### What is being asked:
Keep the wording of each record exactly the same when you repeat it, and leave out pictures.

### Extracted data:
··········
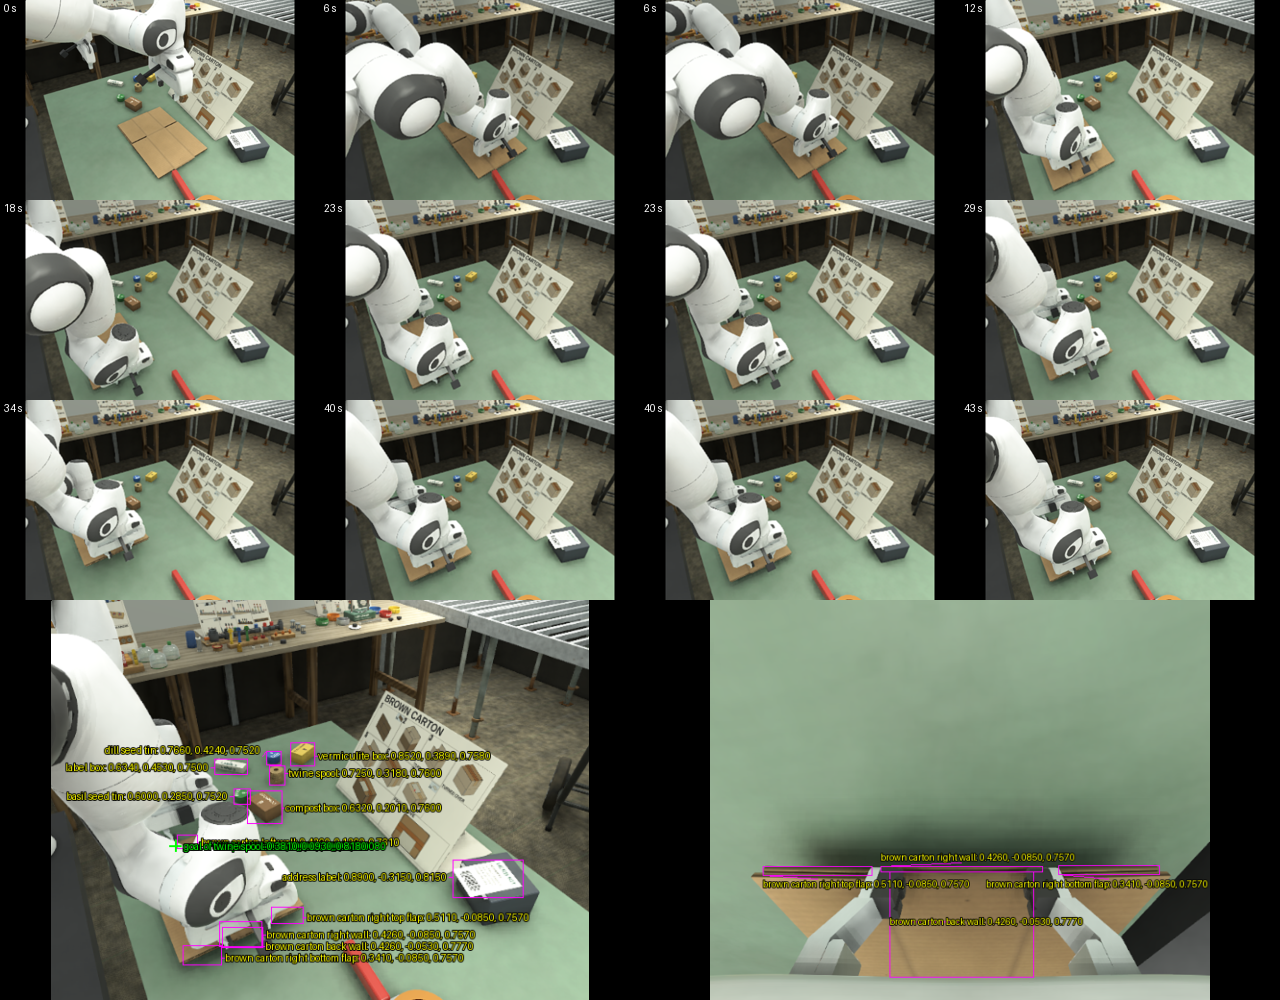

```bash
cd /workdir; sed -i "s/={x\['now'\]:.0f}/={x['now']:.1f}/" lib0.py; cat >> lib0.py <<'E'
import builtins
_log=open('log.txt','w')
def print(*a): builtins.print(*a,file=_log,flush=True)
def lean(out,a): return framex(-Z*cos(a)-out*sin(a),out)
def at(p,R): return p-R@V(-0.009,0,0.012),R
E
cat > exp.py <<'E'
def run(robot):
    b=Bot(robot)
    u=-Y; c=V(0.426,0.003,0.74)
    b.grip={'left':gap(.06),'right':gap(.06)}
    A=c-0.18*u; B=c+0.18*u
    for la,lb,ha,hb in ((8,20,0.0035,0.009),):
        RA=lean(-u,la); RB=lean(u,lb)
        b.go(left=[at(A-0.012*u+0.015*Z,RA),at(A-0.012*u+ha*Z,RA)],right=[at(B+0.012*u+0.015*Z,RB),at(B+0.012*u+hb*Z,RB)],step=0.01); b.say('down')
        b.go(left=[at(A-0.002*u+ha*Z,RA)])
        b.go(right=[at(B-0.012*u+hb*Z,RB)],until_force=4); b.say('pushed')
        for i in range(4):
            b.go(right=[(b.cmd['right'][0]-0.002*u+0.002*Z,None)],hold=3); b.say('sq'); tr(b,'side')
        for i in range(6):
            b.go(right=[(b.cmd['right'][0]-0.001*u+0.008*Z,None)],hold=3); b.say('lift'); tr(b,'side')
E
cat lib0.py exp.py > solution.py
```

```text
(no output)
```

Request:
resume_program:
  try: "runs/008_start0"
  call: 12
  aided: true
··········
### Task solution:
```bash
cd /workdir; sed -i "s/={x\['now'\]:.0f}/={x['now']:.1f}/" lib0.py; cat >> lib0.py <<'E'
import builtins
_log=open('log.txt','w')
def print(*a): builtins.print(*a,file=_log,flush=True)
def lean(out,a): return framex(-Z*cos(a)-out*sin(a),out)
def at(p,R): return p-R@V(-0.009,0,0.012),R
E
cat > exp.py <<'E'
def run(robot):
    b=Bot(robot)
    u=-Y; c=V(0.426,0.003,0.74)
    b.grip={'left':gap(.06),'right':gap(.06)}
    A=c-0.18*u; B=c+0.18*u
    for la,lb,ha,hb in ((8,20,0.0035,0.009),):
        RA=lean(-u,la); RB=lean(u,lb)
        b.go(left=[at(A-0.012*u+0.015*Z,RA),at(A-0.012*u+ha*Z,RA)],right=[at(B+0.012*u+0.015*Z,RB),at(B+0.012*u+hb*Z,RB)],step=0.01); b.say('down')
        b.go(left=[at(A-0.002*u+ha*Z,RA)])
        b.go(right=[at(B-0.012*u+hb*Z,RB)],until_force=4); b.say('pushed')
        for i in range(4):
            b.go(right=[(b.cmd['right'][0]-0.002*u+0.002*Z,None)],hold=3); b.say('sq'); tr(b,'side')
        for i in range(6):
            b.go(right=[(b.cmd['right'][0]-0.001*u+0.008*Z,None)],hold=3); b.say('lift'); tr(b,'side')
E
cat lib0.py exp.py > solution.py
```

```text
(no output)
```

Request:
resume_program:
  try: "runs/008_start0"
  call: 12
  aided: true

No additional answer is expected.